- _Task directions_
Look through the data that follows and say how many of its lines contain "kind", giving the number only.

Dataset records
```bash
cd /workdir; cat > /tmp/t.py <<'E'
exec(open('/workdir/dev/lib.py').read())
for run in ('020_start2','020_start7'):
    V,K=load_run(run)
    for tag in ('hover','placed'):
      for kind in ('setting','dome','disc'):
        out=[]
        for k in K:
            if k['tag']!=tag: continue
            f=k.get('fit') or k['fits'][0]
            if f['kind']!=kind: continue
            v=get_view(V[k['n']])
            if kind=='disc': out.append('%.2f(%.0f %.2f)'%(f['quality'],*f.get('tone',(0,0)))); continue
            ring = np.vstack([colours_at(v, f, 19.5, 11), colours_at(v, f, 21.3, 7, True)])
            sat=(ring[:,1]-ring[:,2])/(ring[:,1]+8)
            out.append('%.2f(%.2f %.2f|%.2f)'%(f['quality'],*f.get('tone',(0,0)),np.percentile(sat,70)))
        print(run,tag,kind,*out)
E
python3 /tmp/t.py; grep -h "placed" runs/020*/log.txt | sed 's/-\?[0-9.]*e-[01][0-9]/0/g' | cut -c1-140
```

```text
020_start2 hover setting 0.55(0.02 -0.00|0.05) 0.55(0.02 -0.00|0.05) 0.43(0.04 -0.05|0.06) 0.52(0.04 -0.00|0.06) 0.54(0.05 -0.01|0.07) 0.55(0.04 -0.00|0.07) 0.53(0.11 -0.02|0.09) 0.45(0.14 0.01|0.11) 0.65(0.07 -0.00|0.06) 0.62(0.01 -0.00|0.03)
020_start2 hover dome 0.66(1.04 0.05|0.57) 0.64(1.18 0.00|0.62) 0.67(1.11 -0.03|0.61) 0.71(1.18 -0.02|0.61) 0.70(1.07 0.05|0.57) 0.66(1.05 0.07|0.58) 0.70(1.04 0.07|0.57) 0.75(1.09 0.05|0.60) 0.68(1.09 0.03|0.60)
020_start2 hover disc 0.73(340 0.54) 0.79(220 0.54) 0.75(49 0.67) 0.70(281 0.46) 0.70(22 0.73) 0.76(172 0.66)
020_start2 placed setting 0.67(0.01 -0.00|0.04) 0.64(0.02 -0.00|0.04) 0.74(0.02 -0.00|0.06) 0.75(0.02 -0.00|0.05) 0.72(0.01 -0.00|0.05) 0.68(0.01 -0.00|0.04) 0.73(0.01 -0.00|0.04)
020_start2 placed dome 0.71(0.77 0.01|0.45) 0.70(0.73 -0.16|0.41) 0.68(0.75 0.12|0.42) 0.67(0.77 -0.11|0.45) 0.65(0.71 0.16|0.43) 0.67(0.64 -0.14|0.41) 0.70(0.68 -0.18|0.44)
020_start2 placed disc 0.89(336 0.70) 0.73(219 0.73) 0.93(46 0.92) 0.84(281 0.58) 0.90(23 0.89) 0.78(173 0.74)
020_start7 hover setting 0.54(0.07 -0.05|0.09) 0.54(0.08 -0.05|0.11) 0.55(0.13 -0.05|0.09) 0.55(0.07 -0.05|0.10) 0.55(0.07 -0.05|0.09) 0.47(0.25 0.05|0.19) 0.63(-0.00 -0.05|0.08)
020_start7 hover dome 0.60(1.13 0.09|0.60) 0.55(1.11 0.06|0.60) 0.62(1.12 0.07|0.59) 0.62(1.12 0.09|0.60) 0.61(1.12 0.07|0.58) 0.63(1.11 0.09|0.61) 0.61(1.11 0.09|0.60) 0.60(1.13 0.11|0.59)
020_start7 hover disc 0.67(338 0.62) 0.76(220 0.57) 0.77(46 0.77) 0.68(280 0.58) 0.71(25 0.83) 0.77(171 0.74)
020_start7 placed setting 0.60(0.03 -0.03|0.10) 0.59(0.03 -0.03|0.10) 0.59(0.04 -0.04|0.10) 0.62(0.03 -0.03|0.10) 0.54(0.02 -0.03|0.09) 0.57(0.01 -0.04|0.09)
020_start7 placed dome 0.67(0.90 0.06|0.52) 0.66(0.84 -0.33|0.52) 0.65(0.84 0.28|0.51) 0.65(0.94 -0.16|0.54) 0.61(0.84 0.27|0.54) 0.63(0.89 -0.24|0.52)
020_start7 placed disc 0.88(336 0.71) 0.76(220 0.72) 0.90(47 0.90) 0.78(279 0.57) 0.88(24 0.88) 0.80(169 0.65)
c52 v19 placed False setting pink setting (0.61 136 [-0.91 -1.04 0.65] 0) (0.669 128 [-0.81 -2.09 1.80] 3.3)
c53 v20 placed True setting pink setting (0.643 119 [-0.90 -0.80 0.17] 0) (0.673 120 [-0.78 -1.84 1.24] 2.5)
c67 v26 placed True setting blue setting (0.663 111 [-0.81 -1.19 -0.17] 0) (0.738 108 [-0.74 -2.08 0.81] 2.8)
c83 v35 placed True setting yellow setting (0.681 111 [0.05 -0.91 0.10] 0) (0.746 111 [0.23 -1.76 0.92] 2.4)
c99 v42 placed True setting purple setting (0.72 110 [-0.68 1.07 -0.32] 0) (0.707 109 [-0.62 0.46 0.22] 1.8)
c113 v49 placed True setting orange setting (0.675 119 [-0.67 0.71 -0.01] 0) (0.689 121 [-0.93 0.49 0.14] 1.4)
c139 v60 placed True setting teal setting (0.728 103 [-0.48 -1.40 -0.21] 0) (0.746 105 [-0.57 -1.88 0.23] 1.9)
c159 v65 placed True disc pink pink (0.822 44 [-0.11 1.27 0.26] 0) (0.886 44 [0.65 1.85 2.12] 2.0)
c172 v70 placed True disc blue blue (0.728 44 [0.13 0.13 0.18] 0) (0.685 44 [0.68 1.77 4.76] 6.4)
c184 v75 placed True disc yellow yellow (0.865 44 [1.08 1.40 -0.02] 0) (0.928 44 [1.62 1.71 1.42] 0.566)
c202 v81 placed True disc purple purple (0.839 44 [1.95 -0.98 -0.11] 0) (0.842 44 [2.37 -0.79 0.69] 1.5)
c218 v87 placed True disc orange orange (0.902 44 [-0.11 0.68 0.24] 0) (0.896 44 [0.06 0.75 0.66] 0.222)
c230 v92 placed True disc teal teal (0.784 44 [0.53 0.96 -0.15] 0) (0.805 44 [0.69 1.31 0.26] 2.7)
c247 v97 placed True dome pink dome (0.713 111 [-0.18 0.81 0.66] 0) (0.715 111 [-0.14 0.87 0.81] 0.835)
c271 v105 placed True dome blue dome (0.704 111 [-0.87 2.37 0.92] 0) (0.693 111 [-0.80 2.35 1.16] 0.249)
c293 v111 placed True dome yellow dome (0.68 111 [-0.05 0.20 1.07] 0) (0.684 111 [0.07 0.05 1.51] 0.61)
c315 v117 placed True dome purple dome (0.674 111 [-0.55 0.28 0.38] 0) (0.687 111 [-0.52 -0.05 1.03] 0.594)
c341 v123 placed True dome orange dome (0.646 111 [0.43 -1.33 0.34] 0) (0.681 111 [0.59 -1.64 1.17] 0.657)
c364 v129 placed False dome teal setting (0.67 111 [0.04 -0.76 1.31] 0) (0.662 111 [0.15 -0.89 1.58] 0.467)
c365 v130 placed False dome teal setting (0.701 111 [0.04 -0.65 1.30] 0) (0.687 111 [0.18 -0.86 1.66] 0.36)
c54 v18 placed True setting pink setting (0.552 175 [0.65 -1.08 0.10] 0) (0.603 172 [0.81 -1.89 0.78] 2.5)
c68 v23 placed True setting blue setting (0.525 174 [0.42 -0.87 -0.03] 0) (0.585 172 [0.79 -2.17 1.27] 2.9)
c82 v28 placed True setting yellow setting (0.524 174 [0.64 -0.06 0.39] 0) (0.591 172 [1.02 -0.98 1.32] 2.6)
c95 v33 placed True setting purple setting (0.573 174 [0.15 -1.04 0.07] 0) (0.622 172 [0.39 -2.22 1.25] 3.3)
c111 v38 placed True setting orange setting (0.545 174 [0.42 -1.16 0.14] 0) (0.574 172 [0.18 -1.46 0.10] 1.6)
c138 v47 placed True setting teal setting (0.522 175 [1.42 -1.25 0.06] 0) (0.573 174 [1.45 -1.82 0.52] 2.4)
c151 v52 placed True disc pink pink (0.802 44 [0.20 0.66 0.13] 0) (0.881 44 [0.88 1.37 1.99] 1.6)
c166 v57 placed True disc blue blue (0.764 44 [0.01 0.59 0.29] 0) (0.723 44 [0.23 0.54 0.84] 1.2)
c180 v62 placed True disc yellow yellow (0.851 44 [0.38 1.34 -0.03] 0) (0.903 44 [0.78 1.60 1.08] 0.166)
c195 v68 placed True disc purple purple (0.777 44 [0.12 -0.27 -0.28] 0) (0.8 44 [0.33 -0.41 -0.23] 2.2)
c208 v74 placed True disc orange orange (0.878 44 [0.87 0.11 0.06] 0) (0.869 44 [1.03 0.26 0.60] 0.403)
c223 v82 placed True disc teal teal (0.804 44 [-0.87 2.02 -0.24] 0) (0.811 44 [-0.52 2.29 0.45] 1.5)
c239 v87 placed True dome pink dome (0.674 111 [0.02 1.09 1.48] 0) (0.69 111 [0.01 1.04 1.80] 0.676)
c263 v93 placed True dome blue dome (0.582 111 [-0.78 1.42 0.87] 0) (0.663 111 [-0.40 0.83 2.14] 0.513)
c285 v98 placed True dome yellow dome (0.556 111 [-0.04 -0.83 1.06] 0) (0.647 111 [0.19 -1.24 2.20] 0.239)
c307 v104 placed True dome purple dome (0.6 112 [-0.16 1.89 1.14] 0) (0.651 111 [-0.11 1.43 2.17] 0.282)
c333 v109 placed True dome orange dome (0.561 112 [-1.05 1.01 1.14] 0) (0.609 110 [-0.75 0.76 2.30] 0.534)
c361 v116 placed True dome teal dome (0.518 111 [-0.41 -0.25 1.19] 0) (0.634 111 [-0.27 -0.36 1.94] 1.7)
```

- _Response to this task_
4